What is neuromarketing?
Neuromarketing is the application of neuropsychology for marketing purposes. Specifically, consumers’ cognitive, affective, and sensorimotor responses to stimuli are analyzed. This enables marketers to realize more effective and efficient marketing campaigns.
An example of this is studying how people’s brains respond to certain advertisements through eye tracking, skin reactions and brain wave activity. These techniques are used to predict the decision-making behavior with regard to consumer purchases.
It is also possible to manipulate consumer behaviour. That is, manipulating people’s wants and needs to meet the needs of marketing interests and objectives.
This type of marketing is not just a catchy term coined by an intelligent engineer. It is a comprehensive marketing discipline that spans over fifteen years of research to demonstrate the potential for marketing efforts.
In this article you will find examples of effective case studies of neuromarketing.
how to use neuromarketing
A team of scientists from the MIT Sloan School of Management first studied people’s brains as they made a purchase. They did this using Functional Magnetic Resonance Imaging (fMRI).
They looked specifically at which areas of the brain lit up or darkened. By analyzing these neural circuits, they could then predict whether a person would buy a product or not.
Notable Neuromarketing Research Findings
The results of other studies in neuromarketing are surprising. Martin Lindstrom published a book in 2008, Buyology: Truth and Lies About Why We Buy, in which he shared findings from a three-year study.
Some of these findings include:
- Cigarette warning labels stimulate the neural regions associated with craving. That’s despite the subjects themselves noting that they thought the warnings would work.

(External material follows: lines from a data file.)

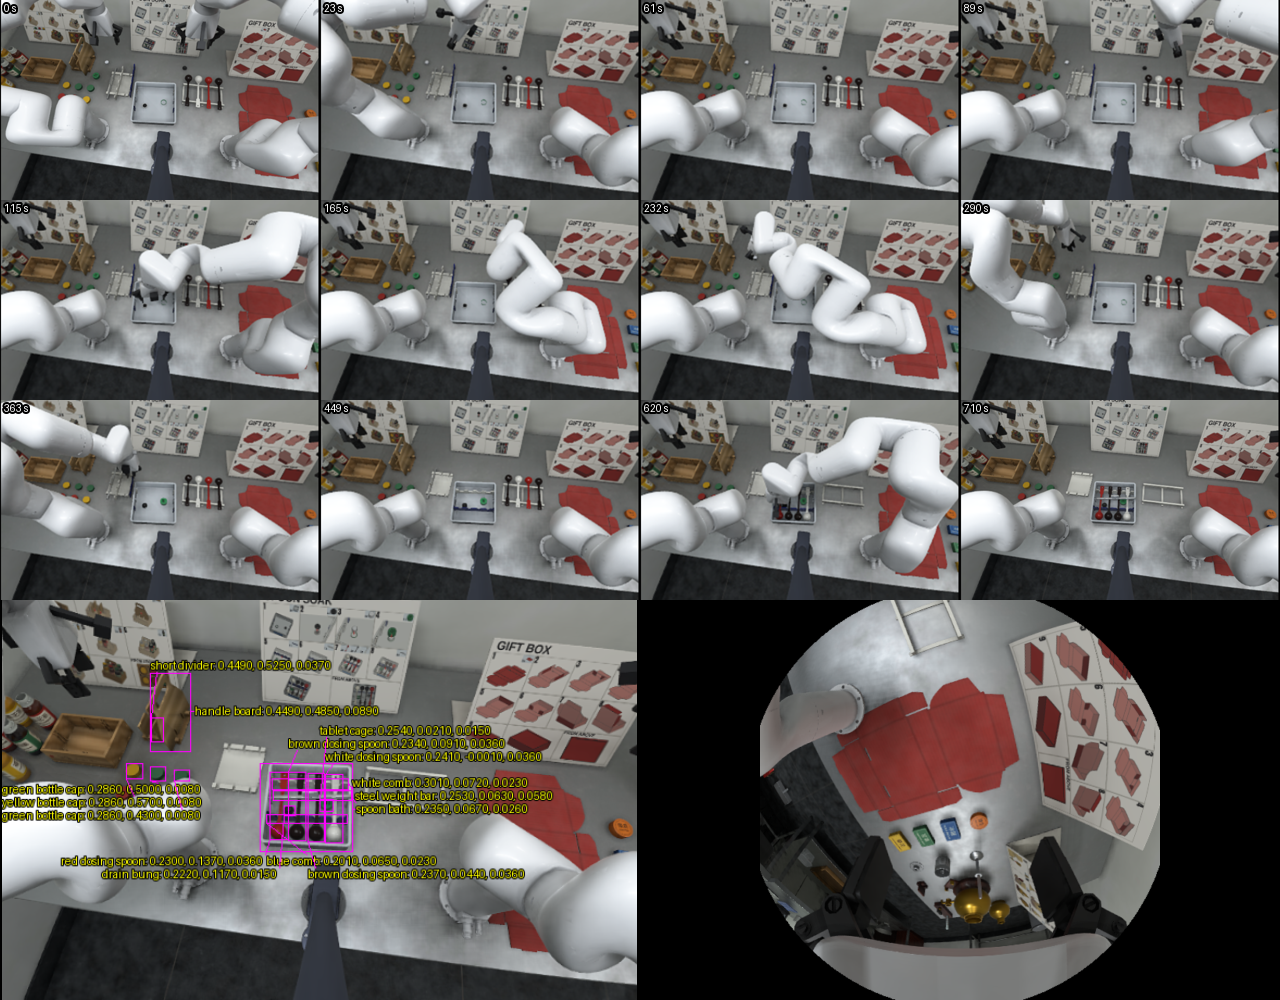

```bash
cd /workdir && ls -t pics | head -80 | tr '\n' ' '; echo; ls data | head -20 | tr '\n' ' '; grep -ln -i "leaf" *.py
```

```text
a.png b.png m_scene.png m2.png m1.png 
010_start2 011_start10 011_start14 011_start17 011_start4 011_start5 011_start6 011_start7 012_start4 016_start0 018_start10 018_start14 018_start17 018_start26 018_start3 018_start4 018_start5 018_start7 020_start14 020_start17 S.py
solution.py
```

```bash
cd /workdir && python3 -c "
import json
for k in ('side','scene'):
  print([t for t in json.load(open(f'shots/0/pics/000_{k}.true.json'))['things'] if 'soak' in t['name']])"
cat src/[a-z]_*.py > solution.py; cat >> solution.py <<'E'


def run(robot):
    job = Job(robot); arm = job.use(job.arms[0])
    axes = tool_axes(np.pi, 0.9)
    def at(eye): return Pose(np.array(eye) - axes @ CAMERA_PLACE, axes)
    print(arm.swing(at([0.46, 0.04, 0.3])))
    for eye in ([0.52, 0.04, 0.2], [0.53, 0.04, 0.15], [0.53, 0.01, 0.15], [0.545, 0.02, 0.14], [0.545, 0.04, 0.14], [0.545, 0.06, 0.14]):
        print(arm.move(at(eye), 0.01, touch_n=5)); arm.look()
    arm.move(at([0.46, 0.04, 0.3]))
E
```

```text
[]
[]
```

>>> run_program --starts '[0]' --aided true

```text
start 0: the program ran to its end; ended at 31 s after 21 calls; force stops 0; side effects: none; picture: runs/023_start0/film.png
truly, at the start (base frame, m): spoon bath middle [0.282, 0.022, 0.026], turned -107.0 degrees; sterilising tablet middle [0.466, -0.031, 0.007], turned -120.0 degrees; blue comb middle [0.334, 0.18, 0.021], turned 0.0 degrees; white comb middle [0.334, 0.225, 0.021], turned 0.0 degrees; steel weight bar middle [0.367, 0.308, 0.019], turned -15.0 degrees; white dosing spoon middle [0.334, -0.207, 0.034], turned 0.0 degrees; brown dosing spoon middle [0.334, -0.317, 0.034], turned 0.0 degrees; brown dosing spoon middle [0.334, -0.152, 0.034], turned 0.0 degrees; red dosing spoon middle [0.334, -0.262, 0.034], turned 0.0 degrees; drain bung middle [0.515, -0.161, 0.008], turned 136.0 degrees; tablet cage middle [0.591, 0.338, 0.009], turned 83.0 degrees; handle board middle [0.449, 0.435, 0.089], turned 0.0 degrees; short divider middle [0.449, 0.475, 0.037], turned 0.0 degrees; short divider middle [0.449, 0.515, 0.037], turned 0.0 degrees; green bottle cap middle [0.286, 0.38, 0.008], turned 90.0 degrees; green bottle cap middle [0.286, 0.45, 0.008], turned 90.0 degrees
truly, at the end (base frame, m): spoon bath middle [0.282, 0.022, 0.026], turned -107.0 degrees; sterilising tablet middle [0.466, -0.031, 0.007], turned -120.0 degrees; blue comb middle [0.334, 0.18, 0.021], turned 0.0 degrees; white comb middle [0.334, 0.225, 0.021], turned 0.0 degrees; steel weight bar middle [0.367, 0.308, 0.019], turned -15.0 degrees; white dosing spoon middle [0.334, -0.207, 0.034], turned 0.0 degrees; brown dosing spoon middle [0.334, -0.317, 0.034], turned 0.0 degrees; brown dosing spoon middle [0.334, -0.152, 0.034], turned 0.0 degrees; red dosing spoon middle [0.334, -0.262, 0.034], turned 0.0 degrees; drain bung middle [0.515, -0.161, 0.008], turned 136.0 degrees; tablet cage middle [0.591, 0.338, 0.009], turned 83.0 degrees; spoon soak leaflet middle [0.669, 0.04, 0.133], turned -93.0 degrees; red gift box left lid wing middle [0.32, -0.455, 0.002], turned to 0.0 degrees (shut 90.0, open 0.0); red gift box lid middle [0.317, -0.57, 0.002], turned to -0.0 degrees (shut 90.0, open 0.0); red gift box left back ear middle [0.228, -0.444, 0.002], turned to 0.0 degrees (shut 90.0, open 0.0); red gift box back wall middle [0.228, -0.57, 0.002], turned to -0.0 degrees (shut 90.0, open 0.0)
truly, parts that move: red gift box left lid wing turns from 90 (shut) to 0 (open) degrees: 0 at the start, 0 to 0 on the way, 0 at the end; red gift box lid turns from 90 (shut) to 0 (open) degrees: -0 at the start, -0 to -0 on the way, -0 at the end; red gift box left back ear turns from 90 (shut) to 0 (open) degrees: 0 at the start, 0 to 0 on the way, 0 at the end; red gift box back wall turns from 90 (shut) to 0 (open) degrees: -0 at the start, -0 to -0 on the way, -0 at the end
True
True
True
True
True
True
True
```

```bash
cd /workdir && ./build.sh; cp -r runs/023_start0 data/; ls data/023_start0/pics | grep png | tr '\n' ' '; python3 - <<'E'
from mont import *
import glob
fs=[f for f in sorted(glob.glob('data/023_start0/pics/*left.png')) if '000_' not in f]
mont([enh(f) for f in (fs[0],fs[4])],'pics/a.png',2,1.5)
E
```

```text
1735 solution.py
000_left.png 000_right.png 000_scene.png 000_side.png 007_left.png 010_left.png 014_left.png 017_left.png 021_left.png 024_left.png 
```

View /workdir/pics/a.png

- Images of logos or products from popular and dominant brands, such as Apple, light up the same areas of the brain as the part that’s also activated by religious symbols.
- The front view of a Mini Cooper activates the same part of the brain that responds to seeing human faces.
Other things neuromarketing is applied to are:
- A/B testing to estimate ad effectiveness
- Testing the attractiveness of product design
- Optimizing call-to-action (CTA) buttons
Other neuromarketing studies
Read Montague, a neuroscientist from the United States, used fMRI in 2003 to study the Pepsi Paradox. In the study, subjects were given a blind taste test of Pepsi and Coca-Cola.
From the moment the subjects knew what they were drinking, three quarters preferred Coca-Cola. Montague saw that activity in the prefrontal cortex increased, indicating complex thought processes.
He concluded that the subjects associated Coca-Cola with positive marketing images and brand messages of the brand.
In another study, researchers examined how hormones such as cortisol, testosterone and oxytocin influence consumer behavior. One study looked at the effects of elevated testosterone and male consumers’ interest in luxury goods. It was established that the hormone forces men to increase their status, such as purchasing more luxury goods.
Examples of neuromarketing research and techniques in practice
This type of marketing is widely used in practice. So often, in fact, that it is not even considered that studies were needed for this.
An old example can be found at HP. An ad from HP for the portable smartphone printer Sprocket shows a father trying to get his daughter’s attention. At first glance, that doesn’t seem to work.
At the end of the ad, he sees all the photos he has printed over the years hung in his daughter’s room and he is obviously emotional and overwhelmed.
Neuromarketing showed that many people reacted empathically to the ad, even before they could tell themselves that they were touched by the ad.
Criticism of neuromarketing
Despite the many benefits of neuromarketing, this marketing technique has also been criticized.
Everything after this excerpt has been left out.